Date
16 December 2017
China Mobile is facing criticism in the mainland that it is offering far better deals to its Hong Kong customers. Photo: Bloomberg
China Mobile is facing criticism in the mainland that it is offering far better deals to its Hong Kong customers. Photo: Bloomberg

Is China Mobile shortchanging its mainland customers?

China Mobile has been under fire in the mainland over its pricing practices, with critics pointing out that the company is charging much higher service fees in China when compared to what it levies on its Hong Kong users.

In a scathing piece published by a news website recently, a blogger took China Mobile to task for discriminating against mainland users. Taking China Mobile Hong Kong’s cheapest unlimited mobile data plan as example, the article notes that the Hong Kong unit charges users HK$68 each month for 1700 voice minutes and 10,000 text messages plus unlimited 3G data with 384kbps speed, while a similar price plan in China only offers 10MB data usage and 350 voice minutes.

Not surprisingly, Chinese netizens reacted furiously, complaining about the unequal treatment of the firm’s mainland and Hong Kong customers. China Mobile is wrong in its pricing strategy, they said, with some people remarking caustically that the company appears to think that the living standards of mainlanders are far higher than those in Hong Kong.

The heartburn is understandable, but industry analysts say it is may not be appropriate for the public to directly compare the price plans of China Mobile in the mainland and Hong Kong, as the two markets are completely different.

The pricing difference reflects the difference in regulatory environment and market competition.

China Mobile Hong Kong needs cheap service plans to maintain its competitiveness in Hong Kong, a city which has four other major private sector players in the market and where the phone bills are among the cheapest in the world.

In the mainland, China Mobile is to a greater extent under government pricing direction and facing limited competition from two state-owned players.

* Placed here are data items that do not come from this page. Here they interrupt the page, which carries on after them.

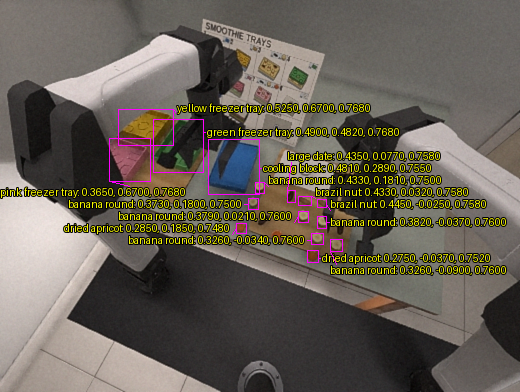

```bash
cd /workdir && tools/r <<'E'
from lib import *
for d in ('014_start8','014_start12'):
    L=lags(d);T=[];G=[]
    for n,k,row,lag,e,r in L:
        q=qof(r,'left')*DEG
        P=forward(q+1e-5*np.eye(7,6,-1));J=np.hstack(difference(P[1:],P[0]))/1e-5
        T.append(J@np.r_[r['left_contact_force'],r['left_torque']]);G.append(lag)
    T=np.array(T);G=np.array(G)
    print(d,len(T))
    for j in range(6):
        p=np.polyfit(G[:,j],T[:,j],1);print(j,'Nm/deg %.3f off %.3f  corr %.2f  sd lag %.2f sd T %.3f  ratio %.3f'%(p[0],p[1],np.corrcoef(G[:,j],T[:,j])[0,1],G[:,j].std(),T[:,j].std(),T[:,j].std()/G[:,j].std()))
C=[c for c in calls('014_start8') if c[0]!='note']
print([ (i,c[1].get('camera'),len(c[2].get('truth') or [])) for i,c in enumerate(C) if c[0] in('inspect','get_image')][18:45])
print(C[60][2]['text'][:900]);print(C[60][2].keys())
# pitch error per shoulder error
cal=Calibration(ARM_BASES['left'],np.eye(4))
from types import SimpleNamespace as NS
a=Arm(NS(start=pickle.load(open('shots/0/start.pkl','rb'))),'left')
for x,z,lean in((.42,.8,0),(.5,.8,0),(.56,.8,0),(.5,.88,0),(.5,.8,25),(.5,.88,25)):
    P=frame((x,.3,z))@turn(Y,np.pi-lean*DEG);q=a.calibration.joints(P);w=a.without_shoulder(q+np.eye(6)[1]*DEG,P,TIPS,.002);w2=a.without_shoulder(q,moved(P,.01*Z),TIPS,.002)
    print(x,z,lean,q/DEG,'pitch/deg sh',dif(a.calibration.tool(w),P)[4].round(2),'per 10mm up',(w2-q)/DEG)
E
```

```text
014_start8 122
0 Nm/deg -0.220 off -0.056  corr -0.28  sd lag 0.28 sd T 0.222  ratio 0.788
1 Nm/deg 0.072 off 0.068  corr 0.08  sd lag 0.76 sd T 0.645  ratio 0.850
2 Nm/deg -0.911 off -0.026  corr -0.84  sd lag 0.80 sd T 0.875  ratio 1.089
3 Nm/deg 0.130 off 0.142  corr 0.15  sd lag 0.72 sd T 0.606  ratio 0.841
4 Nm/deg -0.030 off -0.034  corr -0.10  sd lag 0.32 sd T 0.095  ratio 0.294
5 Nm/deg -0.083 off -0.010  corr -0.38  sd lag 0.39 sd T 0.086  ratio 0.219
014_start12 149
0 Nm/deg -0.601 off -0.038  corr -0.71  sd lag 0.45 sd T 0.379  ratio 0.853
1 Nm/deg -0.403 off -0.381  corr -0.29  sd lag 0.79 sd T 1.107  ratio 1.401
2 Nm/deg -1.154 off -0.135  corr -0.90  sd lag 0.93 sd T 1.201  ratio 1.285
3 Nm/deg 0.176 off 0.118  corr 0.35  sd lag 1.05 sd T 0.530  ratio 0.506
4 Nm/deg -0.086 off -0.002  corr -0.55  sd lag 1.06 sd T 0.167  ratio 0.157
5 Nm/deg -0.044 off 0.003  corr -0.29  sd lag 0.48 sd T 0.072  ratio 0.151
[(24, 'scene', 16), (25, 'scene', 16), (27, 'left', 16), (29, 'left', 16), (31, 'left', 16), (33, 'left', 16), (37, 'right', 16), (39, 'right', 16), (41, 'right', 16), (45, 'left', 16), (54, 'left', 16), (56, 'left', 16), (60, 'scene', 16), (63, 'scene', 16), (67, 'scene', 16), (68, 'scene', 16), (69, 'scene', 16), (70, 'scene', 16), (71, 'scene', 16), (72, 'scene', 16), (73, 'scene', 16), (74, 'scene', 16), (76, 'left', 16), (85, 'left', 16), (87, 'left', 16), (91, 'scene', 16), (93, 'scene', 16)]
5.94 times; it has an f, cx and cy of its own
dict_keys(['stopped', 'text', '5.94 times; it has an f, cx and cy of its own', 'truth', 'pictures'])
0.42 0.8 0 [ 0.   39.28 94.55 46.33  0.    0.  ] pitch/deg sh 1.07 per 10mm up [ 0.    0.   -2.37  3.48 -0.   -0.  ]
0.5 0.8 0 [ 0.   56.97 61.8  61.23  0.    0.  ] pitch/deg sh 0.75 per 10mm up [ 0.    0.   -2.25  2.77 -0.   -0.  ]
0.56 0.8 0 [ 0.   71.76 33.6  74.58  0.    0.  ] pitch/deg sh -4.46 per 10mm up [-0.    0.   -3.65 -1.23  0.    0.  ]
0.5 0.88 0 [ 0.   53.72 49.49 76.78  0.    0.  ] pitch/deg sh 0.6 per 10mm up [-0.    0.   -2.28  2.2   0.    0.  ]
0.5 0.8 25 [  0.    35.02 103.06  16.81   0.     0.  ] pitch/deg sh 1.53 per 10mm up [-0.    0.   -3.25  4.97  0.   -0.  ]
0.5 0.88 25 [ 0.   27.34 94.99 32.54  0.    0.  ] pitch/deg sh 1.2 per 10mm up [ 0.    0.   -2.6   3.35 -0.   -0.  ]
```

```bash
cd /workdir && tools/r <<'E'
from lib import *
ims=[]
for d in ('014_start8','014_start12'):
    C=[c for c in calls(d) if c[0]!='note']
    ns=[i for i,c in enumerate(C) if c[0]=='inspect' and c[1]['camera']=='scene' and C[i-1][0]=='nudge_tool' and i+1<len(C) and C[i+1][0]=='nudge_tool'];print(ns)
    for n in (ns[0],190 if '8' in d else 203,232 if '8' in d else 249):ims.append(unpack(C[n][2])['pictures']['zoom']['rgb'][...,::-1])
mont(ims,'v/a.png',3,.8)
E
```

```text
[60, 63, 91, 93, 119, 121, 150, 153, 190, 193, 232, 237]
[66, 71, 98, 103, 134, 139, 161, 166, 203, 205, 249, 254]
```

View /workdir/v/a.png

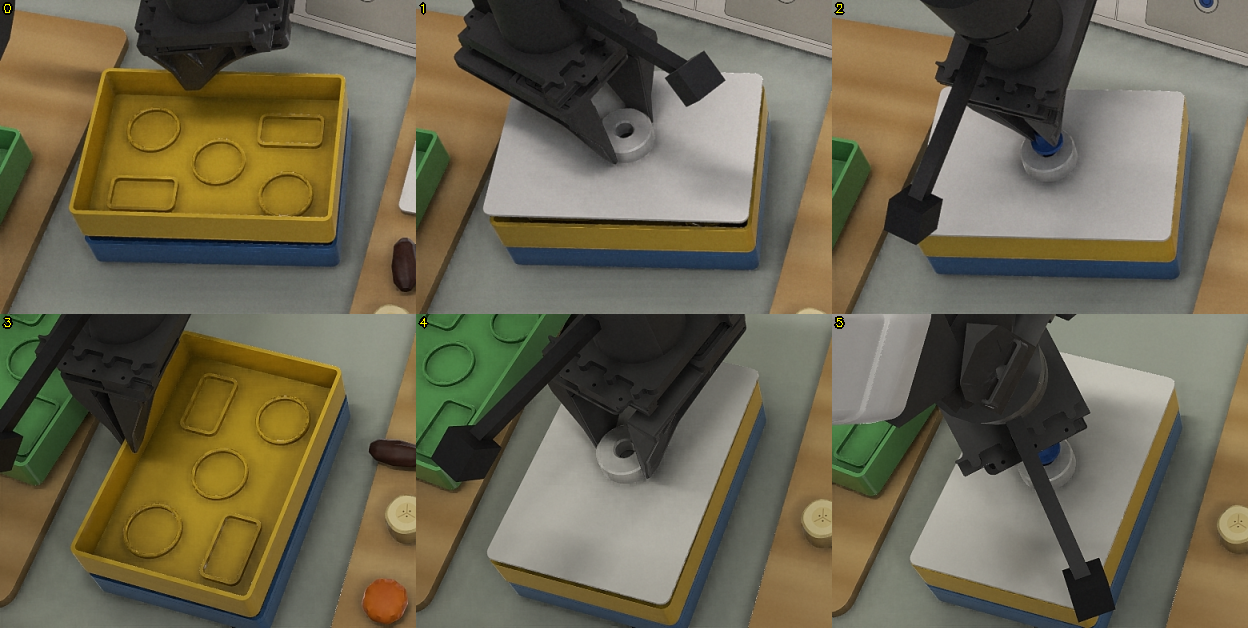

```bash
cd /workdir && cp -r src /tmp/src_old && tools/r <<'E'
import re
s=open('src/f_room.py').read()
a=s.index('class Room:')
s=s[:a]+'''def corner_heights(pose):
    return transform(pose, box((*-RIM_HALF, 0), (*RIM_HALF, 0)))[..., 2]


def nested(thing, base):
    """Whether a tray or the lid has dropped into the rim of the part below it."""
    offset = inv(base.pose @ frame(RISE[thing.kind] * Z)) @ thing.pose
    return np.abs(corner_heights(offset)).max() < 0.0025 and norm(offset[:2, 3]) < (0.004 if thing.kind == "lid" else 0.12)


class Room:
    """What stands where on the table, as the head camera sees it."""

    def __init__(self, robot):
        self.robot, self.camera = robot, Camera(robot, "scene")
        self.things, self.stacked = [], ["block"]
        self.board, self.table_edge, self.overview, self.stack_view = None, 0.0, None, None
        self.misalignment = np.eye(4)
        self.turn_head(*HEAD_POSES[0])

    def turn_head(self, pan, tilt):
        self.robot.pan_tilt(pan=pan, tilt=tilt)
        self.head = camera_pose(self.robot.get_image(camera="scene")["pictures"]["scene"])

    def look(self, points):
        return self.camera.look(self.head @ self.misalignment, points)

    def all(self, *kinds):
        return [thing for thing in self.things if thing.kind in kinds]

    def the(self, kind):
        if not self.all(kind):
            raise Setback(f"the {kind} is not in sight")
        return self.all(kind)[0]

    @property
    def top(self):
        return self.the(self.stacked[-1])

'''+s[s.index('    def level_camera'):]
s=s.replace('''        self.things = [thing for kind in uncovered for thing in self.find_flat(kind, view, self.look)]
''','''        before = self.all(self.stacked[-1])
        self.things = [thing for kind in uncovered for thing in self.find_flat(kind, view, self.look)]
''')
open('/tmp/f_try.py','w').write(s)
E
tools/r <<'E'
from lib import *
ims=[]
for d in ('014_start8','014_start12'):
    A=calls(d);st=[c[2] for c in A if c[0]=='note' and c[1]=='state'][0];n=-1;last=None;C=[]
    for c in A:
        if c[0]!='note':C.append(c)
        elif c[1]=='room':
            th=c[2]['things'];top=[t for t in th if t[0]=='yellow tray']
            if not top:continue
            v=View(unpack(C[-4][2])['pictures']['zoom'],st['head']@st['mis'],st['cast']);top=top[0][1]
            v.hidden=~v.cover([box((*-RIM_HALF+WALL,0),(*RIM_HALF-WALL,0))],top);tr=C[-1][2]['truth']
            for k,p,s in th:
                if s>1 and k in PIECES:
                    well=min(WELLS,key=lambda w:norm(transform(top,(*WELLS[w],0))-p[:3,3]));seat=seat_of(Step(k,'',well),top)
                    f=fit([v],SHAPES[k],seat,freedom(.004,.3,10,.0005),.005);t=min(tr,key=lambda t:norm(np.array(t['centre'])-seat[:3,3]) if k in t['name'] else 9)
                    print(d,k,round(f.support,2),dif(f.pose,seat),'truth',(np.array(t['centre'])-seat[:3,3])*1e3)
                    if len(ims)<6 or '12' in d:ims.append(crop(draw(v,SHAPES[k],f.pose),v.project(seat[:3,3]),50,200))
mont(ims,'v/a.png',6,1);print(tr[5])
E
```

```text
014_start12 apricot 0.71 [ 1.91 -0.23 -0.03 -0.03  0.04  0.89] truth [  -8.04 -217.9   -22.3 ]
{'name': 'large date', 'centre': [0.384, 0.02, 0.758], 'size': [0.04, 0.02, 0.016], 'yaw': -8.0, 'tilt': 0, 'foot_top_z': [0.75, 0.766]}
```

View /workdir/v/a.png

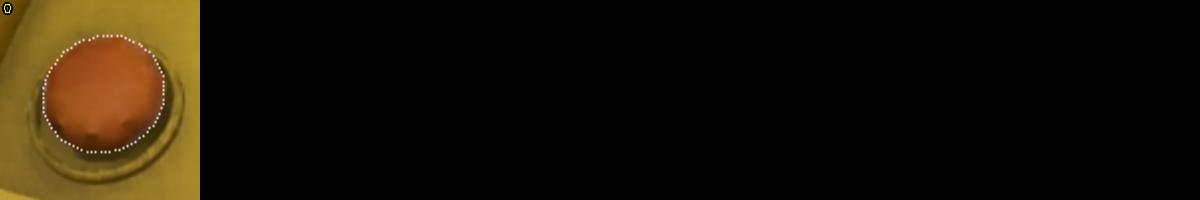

China Mobile has no intention of lowering the service fees in the mainland unless it is ordered to. It also needs those fat margins to support its heavy 4G investments. By comparison, its 4G rollout effort is much less aggressive in Hong Kong.

That said, the company cannot afford to ignore complaints from its mainland users for too long, as the current criticism is just a reflection of the long-simmering discontent among its customers.

Given the present realities, the telecoms giant should proactively look at the possibility of lowering the service fees and eliminating unnecessary charges. The company can also do more to improve its services to win customer confidence.

Meanwhile, China Mobile also needs to get ready for an era of more intense rivalry as numerous mobile virtual network operators are entering the market with more innovative packages.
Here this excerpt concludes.